In a recent post, Liz Spayd, the newly appointed Public Editor of the New York Times, asked the open question as to whether Times readers see the paper as being overly liberal.  In particular, supporters of Donald Trump have complained that New York City’s traditional journal of record has a “relentless bias” against the Republican nominee.

 

While I have been an occasional critic of the “Gray Lady,” I rise to her defense in this election cycle.  I’m not talking here about the Editorial page of the paper which is unashamedly left-leaning in its opinion-making.  Rather, I focus on how publications seeking to cover this election in a fair and unbiased manner should approach the Trump candidacy.

 

For the reasons I outline below, I believe that the extraordinary nature of the Trump campaign requires responsible journalists to jettison their traditional “on the one hand, on the other hand” paradigm.
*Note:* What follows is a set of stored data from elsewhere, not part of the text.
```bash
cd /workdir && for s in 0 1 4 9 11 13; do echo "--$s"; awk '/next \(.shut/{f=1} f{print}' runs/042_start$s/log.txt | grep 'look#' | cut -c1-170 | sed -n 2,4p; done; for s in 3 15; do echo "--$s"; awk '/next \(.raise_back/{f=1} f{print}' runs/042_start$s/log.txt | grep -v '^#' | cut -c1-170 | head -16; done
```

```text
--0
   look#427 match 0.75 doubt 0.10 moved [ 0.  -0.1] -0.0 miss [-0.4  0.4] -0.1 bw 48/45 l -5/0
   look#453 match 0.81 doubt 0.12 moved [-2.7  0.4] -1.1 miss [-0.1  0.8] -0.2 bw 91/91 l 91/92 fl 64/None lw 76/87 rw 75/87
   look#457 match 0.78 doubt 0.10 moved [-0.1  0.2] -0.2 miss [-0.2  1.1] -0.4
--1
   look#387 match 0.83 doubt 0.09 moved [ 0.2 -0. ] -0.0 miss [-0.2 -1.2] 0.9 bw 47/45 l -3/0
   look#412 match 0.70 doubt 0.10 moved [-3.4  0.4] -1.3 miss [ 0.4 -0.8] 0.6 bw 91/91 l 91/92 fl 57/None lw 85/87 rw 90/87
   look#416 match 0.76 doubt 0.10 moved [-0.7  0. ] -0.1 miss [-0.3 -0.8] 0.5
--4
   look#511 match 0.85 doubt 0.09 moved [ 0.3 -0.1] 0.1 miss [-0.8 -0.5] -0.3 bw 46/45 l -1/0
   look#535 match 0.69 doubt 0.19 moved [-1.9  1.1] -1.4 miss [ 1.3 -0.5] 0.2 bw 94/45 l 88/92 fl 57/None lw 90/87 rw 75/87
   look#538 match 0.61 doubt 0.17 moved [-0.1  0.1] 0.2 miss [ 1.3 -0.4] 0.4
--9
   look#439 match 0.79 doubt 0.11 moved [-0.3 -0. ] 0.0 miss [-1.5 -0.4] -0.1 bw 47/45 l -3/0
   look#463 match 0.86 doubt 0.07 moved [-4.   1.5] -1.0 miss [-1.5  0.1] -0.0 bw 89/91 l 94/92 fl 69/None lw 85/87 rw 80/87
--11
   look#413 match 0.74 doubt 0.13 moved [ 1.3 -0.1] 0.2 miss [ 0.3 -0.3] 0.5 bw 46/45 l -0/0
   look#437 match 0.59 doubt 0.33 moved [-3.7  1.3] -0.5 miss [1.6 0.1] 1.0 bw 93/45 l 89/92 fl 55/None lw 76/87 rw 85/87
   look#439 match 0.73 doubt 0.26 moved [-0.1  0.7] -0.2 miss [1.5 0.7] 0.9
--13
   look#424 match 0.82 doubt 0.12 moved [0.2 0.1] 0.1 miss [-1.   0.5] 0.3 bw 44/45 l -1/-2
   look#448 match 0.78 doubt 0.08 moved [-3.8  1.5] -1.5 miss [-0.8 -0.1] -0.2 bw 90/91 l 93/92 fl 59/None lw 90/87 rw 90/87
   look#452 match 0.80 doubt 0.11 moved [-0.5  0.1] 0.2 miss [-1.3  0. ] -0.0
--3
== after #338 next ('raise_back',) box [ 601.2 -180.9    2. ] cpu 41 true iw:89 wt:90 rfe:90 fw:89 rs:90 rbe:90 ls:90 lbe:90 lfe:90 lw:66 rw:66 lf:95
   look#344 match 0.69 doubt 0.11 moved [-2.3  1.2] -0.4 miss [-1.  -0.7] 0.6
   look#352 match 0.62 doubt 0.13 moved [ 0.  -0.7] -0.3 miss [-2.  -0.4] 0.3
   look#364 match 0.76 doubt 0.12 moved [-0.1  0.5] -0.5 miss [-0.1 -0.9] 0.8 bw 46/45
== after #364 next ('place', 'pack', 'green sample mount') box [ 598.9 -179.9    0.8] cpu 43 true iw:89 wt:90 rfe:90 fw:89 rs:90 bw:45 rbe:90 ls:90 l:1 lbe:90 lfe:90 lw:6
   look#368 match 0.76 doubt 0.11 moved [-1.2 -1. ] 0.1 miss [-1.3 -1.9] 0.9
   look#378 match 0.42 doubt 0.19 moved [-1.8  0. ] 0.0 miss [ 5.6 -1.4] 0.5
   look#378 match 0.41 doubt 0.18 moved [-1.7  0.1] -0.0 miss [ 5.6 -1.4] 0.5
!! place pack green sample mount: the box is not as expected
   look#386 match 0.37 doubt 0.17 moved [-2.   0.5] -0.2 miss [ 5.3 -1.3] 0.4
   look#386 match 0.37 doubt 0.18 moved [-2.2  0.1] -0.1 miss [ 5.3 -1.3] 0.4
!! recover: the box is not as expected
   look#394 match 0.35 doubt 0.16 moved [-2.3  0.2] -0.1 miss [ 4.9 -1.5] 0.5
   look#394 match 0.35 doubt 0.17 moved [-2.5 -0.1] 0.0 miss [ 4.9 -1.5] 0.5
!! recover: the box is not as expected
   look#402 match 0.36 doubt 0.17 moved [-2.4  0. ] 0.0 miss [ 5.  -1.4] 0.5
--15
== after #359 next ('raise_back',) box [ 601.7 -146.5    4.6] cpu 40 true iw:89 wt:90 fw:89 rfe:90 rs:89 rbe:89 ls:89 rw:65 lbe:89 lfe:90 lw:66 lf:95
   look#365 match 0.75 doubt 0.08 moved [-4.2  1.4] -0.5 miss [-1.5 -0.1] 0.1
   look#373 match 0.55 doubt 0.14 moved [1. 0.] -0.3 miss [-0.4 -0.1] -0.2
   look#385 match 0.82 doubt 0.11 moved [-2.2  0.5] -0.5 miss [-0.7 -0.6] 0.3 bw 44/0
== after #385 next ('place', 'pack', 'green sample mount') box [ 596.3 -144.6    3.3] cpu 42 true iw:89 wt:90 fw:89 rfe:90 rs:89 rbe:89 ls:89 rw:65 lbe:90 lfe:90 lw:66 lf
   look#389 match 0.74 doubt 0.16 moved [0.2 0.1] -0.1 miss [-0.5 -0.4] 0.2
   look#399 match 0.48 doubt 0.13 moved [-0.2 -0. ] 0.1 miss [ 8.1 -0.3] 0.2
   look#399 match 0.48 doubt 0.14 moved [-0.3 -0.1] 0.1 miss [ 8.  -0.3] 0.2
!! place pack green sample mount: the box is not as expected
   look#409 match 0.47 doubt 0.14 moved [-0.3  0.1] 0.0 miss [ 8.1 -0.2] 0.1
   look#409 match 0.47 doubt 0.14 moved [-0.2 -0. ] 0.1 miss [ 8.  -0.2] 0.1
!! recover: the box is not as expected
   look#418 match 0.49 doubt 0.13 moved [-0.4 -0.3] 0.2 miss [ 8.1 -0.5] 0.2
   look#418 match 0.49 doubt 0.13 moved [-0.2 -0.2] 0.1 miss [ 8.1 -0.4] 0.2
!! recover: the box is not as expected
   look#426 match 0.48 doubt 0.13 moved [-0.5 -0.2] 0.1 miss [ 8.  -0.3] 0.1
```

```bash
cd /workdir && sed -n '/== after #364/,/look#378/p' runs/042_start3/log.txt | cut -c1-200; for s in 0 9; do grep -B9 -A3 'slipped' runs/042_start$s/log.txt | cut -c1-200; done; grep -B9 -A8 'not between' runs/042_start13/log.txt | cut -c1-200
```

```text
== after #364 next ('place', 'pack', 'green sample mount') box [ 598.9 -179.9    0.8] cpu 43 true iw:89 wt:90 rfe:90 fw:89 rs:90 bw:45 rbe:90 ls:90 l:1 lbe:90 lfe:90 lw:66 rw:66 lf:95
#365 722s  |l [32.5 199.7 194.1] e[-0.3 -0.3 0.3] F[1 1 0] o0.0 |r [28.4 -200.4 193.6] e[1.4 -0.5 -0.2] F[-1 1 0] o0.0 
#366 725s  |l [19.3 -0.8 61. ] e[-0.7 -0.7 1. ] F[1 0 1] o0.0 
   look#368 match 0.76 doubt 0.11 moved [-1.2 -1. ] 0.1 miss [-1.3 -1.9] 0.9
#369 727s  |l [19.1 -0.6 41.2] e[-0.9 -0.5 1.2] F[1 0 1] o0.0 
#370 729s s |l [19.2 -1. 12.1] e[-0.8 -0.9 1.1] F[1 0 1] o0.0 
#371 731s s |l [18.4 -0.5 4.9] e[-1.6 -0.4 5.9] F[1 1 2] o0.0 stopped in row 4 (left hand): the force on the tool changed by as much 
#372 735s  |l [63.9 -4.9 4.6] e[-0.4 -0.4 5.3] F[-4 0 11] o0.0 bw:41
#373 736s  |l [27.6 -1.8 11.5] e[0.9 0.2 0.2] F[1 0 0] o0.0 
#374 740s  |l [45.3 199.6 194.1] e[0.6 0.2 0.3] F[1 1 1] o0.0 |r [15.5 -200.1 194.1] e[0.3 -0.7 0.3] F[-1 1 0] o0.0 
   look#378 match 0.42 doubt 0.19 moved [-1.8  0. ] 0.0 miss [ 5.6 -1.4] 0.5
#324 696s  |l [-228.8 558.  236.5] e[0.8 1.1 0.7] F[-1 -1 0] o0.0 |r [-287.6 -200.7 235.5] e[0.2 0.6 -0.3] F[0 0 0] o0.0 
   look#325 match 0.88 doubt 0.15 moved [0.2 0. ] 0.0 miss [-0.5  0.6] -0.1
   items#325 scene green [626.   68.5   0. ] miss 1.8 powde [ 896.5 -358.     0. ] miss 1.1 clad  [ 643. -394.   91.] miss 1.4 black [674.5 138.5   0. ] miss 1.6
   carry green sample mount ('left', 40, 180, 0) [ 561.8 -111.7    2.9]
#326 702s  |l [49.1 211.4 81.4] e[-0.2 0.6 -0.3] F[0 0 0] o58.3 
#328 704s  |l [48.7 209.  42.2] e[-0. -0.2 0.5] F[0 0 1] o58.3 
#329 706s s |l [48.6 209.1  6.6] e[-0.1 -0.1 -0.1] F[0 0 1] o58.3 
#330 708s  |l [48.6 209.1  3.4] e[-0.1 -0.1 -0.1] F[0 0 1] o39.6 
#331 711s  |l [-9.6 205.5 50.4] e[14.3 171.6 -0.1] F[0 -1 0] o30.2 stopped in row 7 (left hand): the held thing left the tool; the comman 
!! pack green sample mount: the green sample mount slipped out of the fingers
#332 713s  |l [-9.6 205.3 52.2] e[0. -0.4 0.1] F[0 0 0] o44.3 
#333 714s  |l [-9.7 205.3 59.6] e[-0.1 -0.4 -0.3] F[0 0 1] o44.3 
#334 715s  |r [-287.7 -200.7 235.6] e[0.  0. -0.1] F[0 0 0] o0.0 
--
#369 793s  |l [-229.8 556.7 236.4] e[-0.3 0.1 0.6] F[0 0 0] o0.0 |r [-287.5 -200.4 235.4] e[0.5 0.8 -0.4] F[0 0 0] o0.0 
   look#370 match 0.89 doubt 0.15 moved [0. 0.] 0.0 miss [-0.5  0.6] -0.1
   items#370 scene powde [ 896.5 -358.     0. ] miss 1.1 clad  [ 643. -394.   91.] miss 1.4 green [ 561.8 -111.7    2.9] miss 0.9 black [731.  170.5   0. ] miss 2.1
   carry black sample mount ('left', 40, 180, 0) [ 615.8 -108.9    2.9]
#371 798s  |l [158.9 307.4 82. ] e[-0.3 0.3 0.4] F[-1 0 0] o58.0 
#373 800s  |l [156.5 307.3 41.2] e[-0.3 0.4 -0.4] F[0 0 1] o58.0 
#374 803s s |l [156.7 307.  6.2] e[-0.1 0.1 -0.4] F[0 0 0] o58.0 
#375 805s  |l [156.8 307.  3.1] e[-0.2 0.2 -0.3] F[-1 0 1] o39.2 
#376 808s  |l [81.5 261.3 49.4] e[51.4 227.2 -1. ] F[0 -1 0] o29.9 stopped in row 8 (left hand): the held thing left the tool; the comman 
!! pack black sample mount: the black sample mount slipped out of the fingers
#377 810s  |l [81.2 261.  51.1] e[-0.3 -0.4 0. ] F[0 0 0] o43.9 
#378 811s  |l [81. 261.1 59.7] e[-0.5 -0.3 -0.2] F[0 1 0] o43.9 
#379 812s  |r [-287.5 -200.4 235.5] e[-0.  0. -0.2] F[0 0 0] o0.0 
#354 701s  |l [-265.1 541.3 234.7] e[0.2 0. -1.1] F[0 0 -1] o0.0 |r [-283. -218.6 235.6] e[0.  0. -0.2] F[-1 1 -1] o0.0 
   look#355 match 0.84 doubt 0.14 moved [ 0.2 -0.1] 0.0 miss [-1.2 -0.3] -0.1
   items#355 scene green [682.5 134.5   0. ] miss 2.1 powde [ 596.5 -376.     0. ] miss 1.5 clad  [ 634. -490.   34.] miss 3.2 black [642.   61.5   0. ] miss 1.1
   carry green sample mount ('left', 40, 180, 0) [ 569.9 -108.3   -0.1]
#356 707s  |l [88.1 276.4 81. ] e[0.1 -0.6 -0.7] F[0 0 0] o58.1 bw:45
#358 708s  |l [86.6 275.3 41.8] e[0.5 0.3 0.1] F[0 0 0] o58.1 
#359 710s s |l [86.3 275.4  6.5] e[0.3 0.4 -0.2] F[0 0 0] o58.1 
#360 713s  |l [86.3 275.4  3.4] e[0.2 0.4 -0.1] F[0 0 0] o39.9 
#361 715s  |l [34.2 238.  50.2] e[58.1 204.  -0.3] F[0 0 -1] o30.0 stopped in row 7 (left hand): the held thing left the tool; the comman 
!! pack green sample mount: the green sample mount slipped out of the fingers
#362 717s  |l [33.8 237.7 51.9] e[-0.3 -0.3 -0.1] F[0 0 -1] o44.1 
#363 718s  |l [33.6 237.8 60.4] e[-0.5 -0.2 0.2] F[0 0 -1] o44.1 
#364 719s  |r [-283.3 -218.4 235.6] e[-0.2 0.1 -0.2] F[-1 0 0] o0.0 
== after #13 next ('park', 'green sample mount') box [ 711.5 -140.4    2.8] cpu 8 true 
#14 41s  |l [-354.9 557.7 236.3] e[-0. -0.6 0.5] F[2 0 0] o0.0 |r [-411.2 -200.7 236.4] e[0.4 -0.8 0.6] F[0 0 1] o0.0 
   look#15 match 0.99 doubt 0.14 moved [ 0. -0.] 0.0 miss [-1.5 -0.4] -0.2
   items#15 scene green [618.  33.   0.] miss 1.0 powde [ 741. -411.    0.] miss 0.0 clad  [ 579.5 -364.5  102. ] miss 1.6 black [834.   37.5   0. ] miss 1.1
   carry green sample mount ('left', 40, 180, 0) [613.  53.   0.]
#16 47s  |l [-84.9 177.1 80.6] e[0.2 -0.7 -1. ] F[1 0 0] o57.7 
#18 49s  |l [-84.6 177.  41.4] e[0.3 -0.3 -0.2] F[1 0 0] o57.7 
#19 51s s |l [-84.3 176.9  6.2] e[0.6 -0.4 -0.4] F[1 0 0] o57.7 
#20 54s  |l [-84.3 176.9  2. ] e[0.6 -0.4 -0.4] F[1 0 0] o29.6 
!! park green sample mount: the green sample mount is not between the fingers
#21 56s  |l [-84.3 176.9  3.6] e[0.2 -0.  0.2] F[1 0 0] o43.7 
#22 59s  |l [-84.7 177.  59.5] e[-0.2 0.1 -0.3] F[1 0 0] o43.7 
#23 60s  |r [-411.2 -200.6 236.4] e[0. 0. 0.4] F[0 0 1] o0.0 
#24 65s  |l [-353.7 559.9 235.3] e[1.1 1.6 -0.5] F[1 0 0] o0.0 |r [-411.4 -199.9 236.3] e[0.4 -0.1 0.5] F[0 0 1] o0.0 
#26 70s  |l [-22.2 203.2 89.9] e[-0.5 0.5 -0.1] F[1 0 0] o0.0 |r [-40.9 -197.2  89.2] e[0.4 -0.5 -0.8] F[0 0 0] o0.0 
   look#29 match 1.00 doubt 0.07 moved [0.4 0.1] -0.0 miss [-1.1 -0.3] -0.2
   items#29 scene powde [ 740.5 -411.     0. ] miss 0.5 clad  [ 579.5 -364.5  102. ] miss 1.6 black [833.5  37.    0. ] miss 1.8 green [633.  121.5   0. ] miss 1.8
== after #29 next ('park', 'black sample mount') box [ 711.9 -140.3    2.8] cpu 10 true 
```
Never has there been a candidate who so brazenly lies, spouts racial and religious insults and threatens to violate treaties and the Constitution alike. Under such extreme conditions blandly to apply the rules of politics-as-usual is to abdicate the vital responsibility of the Fourth Estate.

 

I am not advocating an abandonment of journalistic ethics or turning the front page or home page into the op-ed page. Instead, I believe that fairness in the context of the Clinton-Trump campaign requires a heightened scrutiny of both candidates. For example, when running video of either candidate or reporting their comments, their lies or inconsistent prior statements should be called out in real-time. This can be done with a crawler on live video or a corrections box adjoining text.

 

To her great credit, Fox’s Megyn Kelly strongly confronted Candidate Trump with his long and sorry history of misogyny. Likewise, Chris Mathews of MSNBC really did play hardball with Trump over the candidate’s waffling on exactly how women should be punished for seeking an abortion. Unfortunately, these are rare displays of journalistic backbone in the face of Trumpian bombast, bigotry and bullying.

 

Where were the follow-up questions when Trump flatly asserted he could not possibly release his tax returns because they were being audited by the IRS? (Think about that one a moment – why should it matter if Trump is being audited if he was previously happy to sign and file the returns as correct?). Or who lifted a pen or a microphone to condemn Trump’s proposals to deport 11 million immigrants, ban Muslims from the US, encourage Japan and South Korea to obtain nuclear weapons, welch on the US national debt or abrogate the NATO treaty? These are not serious political policy positions. This is race-

baiting and rabble-rousing and needs to be called out and corrected.

 

So the next time the New York Times self-consciously worries that it is not being fair to Mr. Trump it should consider whether the normal rules of journalism apply to the parallel Trump universe or whether independence, fairness and integrity require a more exacting edit.